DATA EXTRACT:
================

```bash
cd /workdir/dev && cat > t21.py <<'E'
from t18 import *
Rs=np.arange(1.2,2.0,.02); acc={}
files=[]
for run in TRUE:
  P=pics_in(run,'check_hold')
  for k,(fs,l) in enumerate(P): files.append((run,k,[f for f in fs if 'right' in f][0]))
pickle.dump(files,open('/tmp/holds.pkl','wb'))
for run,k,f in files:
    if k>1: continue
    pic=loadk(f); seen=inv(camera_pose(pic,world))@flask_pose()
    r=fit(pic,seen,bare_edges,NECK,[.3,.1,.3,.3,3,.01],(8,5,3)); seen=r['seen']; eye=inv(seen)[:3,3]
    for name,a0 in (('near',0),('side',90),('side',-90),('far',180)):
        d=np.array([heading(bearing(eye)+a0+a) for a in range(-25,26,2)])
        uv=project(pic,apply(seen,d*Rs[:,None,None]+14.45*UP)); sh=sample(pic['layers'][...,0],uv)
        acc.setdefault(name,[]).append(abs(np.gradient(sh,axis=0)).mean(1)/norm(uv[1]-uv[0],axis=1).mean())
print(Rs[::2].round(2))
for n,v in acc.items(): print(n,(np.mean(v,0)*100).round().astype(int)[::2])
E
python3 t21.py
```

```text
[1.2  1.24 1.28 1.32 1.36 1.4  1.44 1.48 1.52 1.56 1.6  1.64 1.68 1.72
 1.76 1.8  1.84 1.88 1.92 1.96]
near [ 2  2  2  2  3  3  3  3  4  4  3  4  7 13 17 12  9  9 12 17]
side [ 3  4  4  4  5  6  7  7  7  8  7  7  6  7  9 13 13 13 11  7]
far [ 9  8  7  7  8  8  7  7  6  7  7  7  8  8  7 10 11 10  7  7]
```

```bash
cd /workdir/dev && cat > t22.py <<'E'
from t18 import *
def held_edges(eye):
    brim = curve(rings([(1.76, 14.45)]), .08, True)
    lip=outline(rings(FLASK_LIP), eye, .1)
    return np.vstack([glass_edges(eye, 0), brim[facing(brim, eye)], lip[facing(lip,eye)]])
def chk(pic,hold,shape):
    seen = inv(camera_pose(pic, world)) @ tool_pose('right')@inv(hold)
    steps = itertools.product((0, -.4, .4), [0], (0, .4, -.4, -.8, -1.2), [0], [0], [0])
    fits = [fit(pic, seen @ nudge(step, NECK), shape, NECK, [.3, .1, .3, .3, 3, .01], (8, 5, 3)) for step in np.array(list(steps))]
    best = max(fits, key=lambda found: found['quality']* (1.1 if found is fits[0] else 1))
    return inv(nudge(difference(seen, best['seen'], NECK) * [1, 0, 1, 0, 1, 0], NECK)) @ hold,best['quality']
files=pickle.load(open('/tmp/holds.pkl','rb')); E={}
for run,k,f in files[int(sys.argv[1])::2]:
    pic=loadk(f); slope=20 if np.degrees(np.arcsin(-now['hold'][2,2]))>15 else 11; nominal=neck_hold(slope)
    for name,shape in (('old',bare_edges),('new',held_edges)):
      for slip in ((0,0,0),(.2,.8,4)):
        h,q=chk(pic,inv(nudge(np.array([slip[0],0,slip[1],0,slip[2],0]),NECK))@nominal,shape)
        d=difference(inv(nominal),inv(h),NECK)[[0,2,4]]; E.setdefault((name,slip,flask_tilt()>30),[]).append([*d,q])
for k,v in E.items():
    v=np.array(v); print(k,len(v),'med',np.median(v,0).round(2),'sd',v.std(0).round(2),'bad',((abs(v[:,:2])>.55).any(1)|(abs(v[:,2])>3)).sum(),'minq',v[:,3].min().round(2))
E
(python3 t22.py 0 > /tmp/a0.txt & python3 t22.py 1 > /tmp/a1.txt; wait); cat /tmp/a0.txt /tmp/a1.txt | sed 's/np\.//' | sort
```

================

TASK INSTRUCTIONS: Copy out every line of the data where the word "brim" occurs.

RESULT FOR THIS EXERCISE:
    brim = curve(rings([(1.76, 14.45)]), .08, True)
    return np.vstack([glass_edges(eye, 0), brim[facing(brim, eye)], lip[facing(lip,eye)]])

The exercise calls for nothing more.